It’s amazing how often you hear the words “I’d love to….”. But you know that person will never do the thing they’d love to do, even though there’s absolutely nothing stopping them.
I most commonly hear it in relation to my playing Roller Derby. When I tell people I play they’ve either never heard of it, or they become immediately animated. They’ve seen Whip It, they went to see a game once, they’d LOVE to give it a go, but……
And there’s always a but. They’re too old, they can’t skate, they’re really clumsy, they’re really unfit, they’re not very aggressive. And you know that person will never get out there and try it, but they’ll always wish they had.
I’ve been playing Roller Derby now for over 4 years. When I started I was in my early 30s. I ran, but not very fast, and I certainly wasn’t a gym bunny. I hadn’t been on a pair of roller skates since I was about 8 years old, and even then what I mostly did on them was roll down hill. 10 years previously in my early 20s I owned a pair of rollerblades which I used twice to skate awkwardly up and down the sea front, till I realised that the south coast wasn’t California and it kind of sucked. I don’t know where they are now.
I once threw my back out walking up stairs, and when I was little my Mum & Dad wouldn’t take me ice skating because I couldn’t be trusted not to fall over my own feet.
So yeah, I have all those excuses too.
So what’s the real reason those people never take up Roller Derby?
Most likely?
Fear.
Specifically fear of failure.
It doesn’t have to be Roller Derby. It could be learning to knit, it could be going back to college and getting your degree, or it could be entering a 10k run.
Whenever we start something new, or commit to something, we make ourselves vulnerable. All the times we say “I’d love to….”, and never do, we leave the door open. We can dream that if only we were younger, richer, fitter or less clumsy we would totally be AWESOME AT THE THING. But we don’t have to find out that we’re not. We don’t have to commit to the work it takes to achieve something, and we never have to give it up because we discover it’s not for us.
Sometimes it’s easier not to try, than to try and fail.
But if you never try, you never learn anything. You never take those first steps and discover anything new about yourself.
Starting Roller Derby was a huge learning curve for me. I’ve quit lots of things that I wasn’t any good at immediately (there’s a reason I can’t drive!). Roller Derby taught me I wasn’t as mentally tough as I thought I was, that actually I was a big baby, afraid to fail and never trying. It taught me that actually I COULD, if I tried, and tried, and tried. It taught me that the key to success is failing.
It also taught me that I have strengths. That reliability and consistency are valuable and you don’t always have to be the star to make a difference. It taught me that I could be mentally tough, but that I needed to work on it, and it taught me to keep trying and that success felt even better after hard work.
If I hadn’t stepped up, got over the fear that I’d look a bit stupid, and gone to that first session, I wouldn’t be the same person now.
Fear is a funny thing.

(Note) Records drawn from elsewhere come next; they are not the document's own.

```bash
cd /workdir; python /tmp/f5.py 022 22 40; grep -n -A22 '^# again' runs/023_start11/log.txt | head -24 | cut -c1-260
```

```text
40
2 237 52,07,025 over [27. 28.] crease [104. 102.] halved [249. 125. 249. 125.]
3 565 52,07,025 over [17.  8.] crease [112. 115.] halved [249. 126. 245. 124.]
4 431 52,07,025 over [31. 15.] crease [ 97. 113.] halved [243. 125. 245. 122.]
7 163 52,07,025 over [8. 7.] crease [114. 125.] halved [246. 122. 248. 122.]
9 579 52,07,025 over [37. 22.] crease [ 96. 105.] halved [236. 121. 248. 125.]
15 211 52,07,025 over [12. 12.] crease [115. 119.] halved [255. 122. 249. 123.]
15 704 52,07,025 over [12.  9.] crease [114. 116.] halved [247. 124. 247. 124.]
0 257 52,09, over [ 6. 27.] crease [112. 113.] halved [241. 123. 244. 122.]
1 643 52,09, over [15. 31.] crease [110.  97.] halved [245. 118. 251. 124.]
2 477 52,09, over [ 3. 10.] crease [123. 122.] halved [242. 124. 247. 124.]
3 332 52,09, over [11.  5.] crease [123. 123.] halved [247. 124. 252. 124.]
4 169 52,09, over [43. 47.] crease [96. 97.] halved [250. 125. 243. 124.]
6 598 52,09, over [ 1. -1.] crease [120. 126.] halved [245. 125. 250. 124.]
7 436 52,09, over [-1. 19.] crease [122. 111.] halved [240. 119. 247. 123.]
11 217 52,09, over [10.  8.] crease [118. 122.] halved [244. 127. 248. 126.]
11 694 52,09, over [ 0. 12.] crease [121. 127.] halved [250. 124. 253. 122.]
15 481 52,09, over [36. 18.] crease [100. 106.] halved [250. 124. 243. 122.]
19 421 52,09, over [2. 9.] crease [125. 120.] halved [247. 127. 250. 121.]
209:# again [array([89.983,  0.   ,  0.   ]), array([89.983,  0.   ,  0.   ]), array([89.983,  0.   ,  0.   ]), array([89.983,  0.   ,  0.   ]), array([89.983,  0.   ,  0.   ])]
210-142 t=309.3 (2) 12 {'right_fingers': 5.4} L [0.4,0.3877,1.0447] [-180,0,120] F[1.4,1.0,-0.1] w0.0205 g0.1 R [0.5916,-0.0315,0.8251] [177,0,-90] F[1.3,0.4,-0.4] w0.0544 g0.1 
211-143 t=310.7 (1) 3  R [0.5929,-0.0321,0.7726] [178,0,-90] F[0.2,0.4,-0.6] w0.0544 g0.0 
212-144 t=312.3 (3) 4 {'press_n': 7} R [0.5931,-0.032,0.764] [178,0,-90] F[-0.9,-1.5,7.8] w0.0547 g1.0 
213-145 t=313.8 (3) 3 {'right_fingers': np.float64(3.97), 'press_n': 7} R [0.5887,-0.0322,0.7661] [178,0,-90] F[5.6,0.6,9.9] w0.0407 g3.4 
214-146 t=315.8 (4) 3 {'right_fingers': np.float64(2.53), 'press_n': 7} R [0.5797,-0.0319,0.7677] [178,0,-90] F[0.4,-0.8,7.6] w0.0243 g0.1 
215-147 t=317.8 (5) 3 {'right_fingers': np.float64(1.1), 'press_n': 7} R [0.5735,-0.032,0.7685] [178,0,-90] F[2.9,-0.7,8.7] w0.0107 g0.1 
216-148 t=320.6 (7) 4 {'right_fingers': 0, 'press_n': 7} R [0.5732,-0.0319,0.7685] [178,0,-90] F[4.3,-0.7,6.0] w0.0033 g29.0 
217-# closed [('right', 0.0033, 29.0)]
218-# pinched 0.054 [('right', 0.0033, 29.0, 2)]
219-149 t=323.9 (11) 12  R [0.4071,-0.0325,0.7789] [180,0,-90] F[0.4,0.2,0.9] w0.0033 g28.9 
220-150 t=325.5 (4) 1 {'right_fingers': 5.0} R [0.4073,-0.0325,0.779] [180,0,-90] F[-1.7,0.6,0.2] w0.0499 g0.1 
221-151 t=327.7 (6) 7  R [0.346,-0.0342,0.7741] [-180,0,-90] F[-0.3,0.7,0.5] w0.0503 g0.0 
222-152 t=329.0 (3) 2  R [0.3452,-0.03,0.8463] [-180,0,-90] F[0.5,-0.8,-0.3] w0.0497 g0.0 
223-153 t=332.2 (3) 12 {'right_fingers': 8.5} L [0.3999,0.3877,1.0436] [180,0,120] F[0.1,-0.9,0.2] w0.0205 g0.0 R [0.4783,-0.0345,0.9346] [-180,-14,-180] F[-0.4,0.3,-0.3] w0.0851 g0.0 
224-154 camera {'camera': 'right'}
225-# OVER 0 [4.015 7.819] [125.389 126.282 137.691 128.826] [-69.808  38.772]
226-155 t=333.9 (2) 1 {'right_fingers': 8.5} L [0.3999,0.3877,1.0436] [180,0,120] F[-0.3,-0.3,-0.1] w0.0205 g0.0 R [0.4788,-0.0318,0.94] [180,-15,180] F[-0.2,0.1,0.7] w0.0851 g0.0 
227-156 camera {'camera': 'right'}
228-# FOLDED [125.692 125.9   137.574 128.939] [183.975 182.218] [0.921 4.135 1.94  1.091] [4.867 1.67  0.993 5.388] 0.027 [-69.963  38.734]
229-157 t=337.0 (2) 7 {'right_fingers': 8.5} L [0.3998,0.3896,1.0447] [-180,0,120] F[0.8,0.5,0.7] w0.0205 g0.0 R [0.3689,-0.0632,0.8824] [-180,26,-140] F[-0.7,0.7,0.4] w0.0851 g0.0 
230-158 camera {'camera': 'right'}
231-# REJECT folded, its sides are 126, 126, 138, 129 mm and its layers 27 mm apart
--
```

We’re conditioned to avoid situations that make us afraid. Fight or Flight is a real thing. It’s designed to help us stay alive, to fight for our lives, or run away and live to fight another day. But the fear of looking a bit silly? Well, lets face it, that doesn’t really serve any purpose at all.
All it does is hold you back.
Learning to knit or signing up for a 10k are far more likely to be experiences that change your life for the better than cause you harm (though knitting needles do look darn scary), but we let the fear that we might not be good at it, the fear that other people might think we’re silly for trying, stop us doing something that could change our lives forever.
Or it might not. You might sign up for that 10k, learn that actually you really hate running, especially long distances, decide not to bother and just go to the pub. Your life will continue along as it always has. Except now you know that running is NOT the sport for you, and maybe you’ll have a hilarious anecdote about that time you spent £20 signing up for a race and then went to the pub instead (you might have to work hard to make it a hilarious anecdote, but you can do it, a career as a stand up comedian might beckon. See, that 10k did change your life after all.)
Is there something that you would really love to try? Not something that you think you should do (I finally figured out I wasn’t learning to knit because I don’t want to, so ner.), but something that you would LOVE to do?
What is stopping you?
There’s valid reasons not to do stuff, money, things that happen on nights you already have commitments, actual physical and mental disabilities. But if we’ve excluded all of those, are you sure you’re just not scared to fail?
You’re probably not going to get less scared. So sometimes you just have to suck it up and do it anyway. The first time I went to the free weights section of the Gym on my own I lurked behind a pillar for 10 minutes waiting for a rack to become free because I was scared to ask how long the person using it would be. These days I just stride right up and say “How many sets do you have left?”, well, I do most days, and as long as they don’t look scary.
This Autumn, I dare you to pick something you’ve always wanted to do, and just go do it.